Abstract
Bispecific T cell engagers (BTCEs) have transformed the treatment of multiple myeloma (MM) and B cell malignancies by redirecting cytotoxic T cells toward malignant targets. While clinical responses can be deep and durable, the immunological determinants of BTCE efficacy, and mechanisms of eventual immune escape, remain poorly understood. Regulatory T cells (Tregs), enriched early in MM, are classically immunosuppressive, but whether they are modulated by BTCEs and contribute to therapeutic outcomes has not been systematically investigated.
We performed longitudinal single-cell RNA/TCR/ATAC-sequencing and immune profiling of 17 newly diagnosed multiple myeloma (NDMM) patients across induction therapy. 11 patients were treated with teclistamab plus daratumumab, lenalidomide, and dexamethasone (Tec-DRD, n = 11) in the ongoing MajesTEC-5 (HD10/DSMMXX) trial (NCT05695508). As controls, patients receiving standard-of-care DRD (n = 6) were included. Functional validation used newly established NDMM plasma cell-T cell co-cultures, real-time killing assays, cytokine ELISAs, intracellular flow cytometry and arrayed quantitative PCRs of key T cell signaling pathways. Mechanistic studies employed CRISPR-mediated perturbations and combination treatments with IMiDs. Generalizability was tested using three BTCEs in vitro: teclistamab (BCMA×CD3), blinatumomab (CD19×CD3), and glofitamab (CD20×CD3) to redirect primary human Tregs towards MM (MM.1S), lymphoma (Raji), and B-ALL (NALM-6) cell lines. Non-targeting BTCEs as well as anti-CD3 antibodies were used as controls. Preclinical in vivo studies used an immunocompetent, transplantable Bcma+ Vk*MYC tumor model treated with murinized BTCE surrogates and IMiDs.
BTCE therapy induced robust transcriptional and epigenetic reprogramming of bone marrow Tregs into a FOXP3lowIL2RAlow cytotoxic phenotype (“exTregs”) expressing NKG7, GZMA/B, TBX21, and CCL5. In contrast, this Treg phenotype conversion was absent in DRD-treated controls. Although comprising only ~2% of marrow-infiltrating T cells, exTregs mediated direct plasma cell lysis in vitro, strictly dependent on BTCE-mediated antigen-specific synapse formation and not recapitulated by CD3 stimulation alone. IMiDs synergized with BTCEs by destabilizing the suppressive Treg phenotype via Helios (IKZF2) downregulation, augmenting granzyme and cytokine production.

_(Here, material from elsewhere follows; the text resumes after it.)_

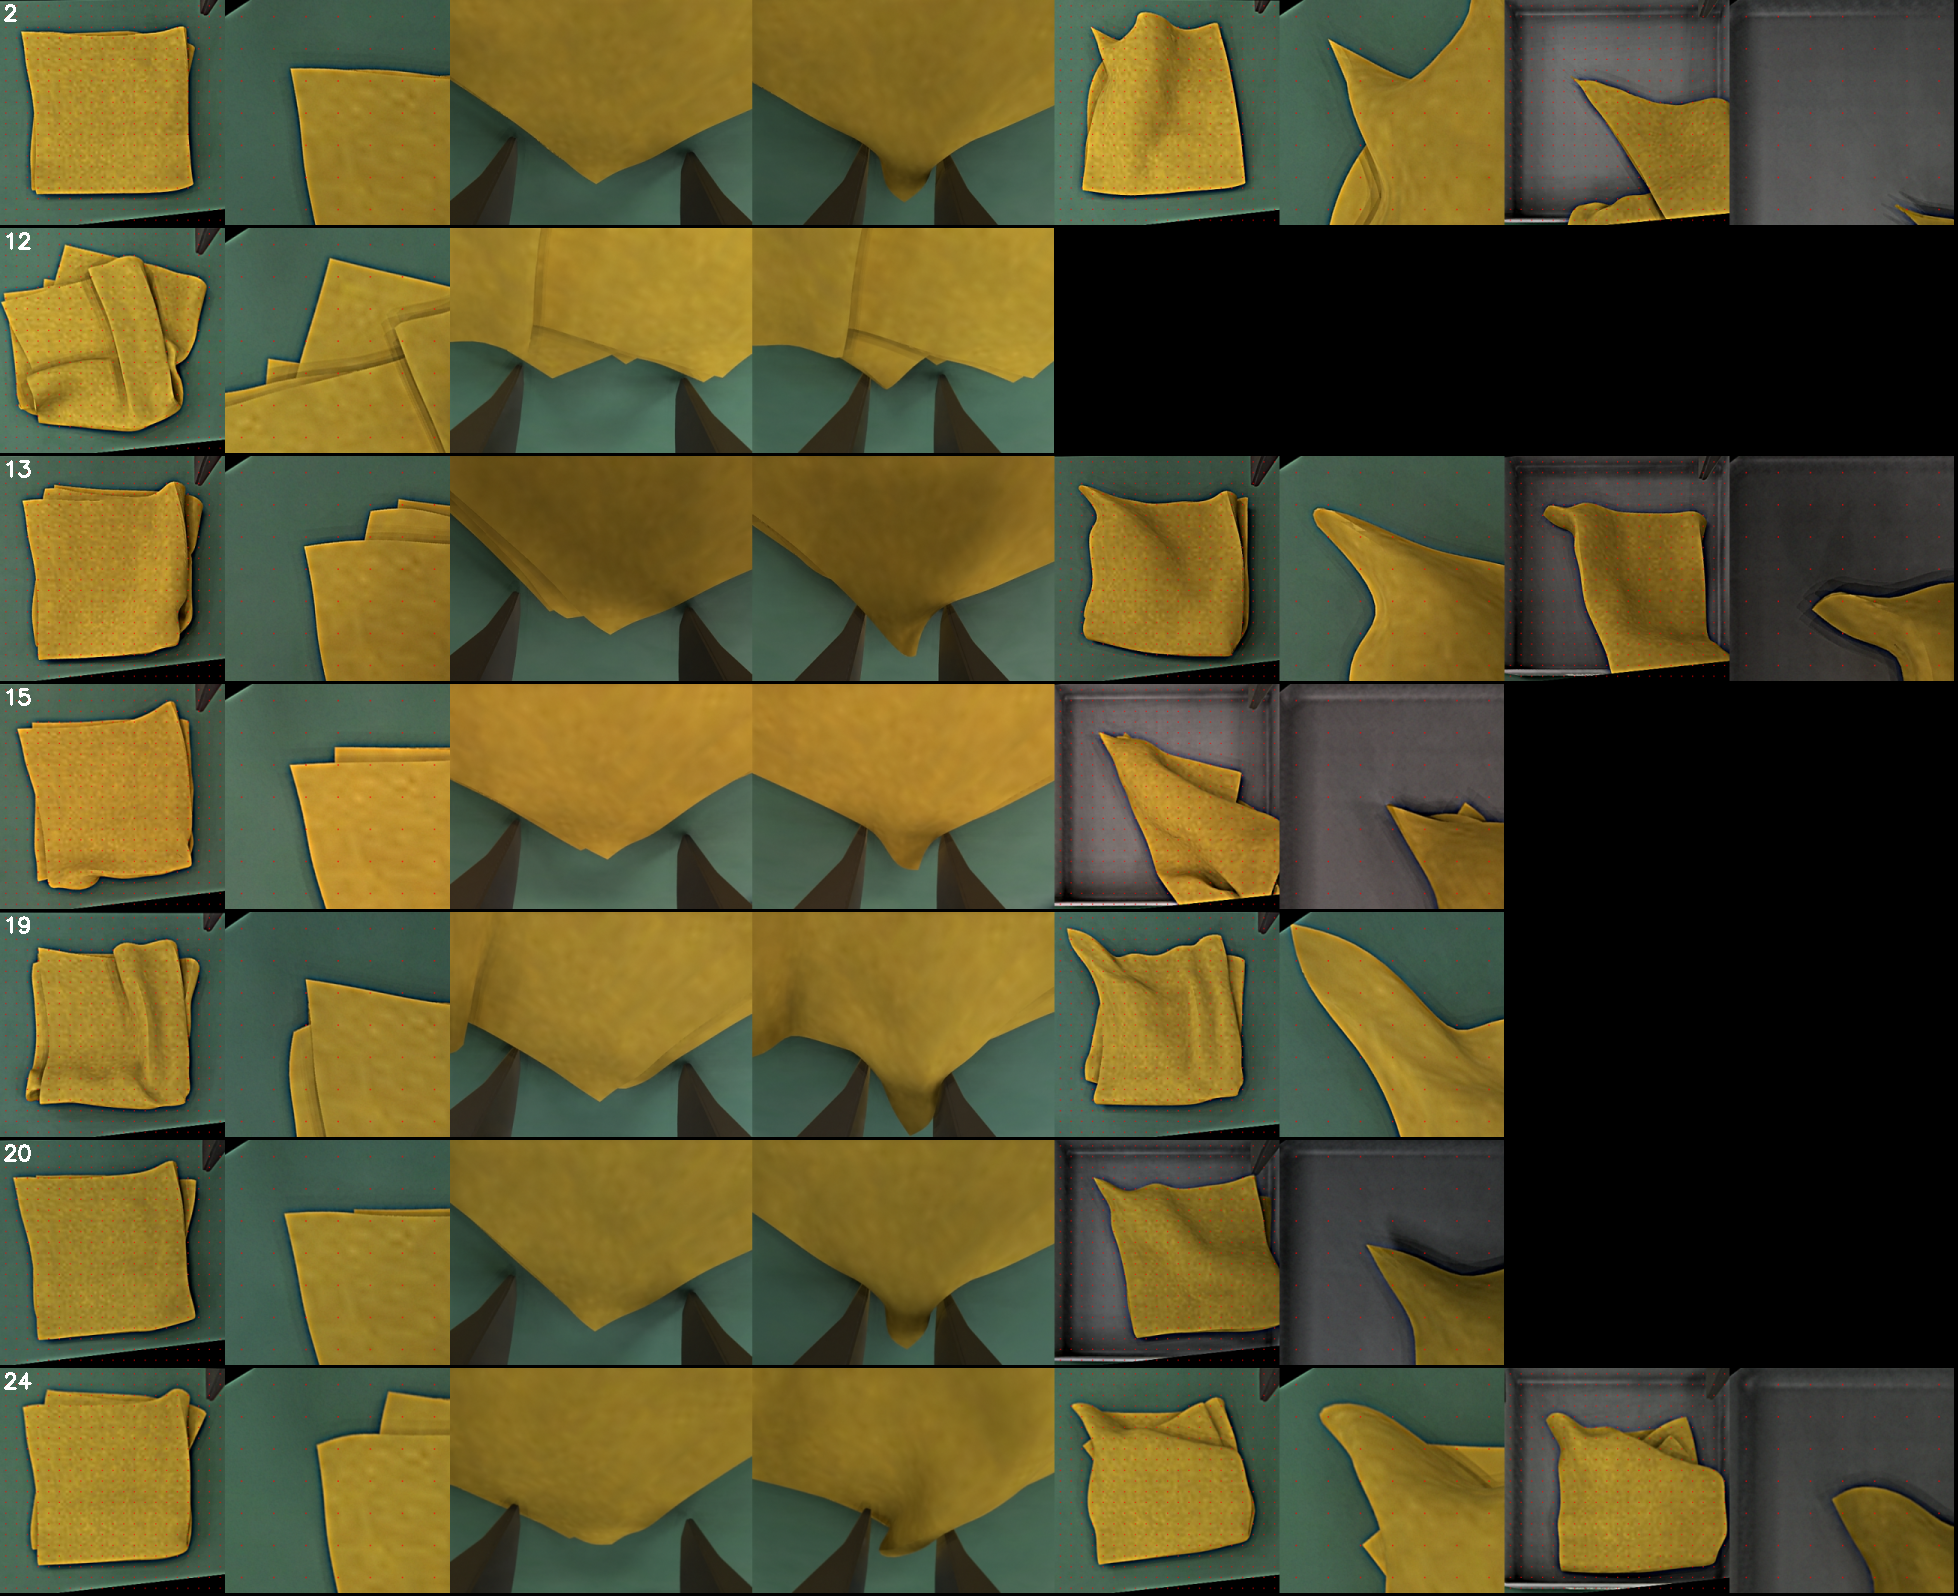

Single-cell ATAC-seq of Tregs isolated from Tec-DRD-exposed trial participants revealed increased chromatin accessibility at AP-1 motifs and we confirmed BATF/JUNB-driven AP-1 signaling as a central transcriptional axis orchestrating Treg effector conversion in vitro. This cytotoxic reprogramming was conserved across BTCEs targeting BCMA, CD19, and CD20, and validated in immunocompetent mouse models, indicating a generalizable, BTCE-driven mechanism of Treg repurposing, rather than target- or engager-specific biology.
Our findings uncover a novel mechanism by which BTCEs actively convert suppressive Tregs into cytotoxic, pro-inflammatory effectors that contribute to tumor clearance. We identified the BATF/JUNB transcriptional axis and IMiD-mediated Helios destabilization as targetable regulators of this process. These results redefine Treg function under BTCE pressure, support rational combination regimens with IMiDs, and suggest exTreg signatures as biomarkers and therapeutic targets to enhance T cell-redirecting immunotherapies across hematological malignancies.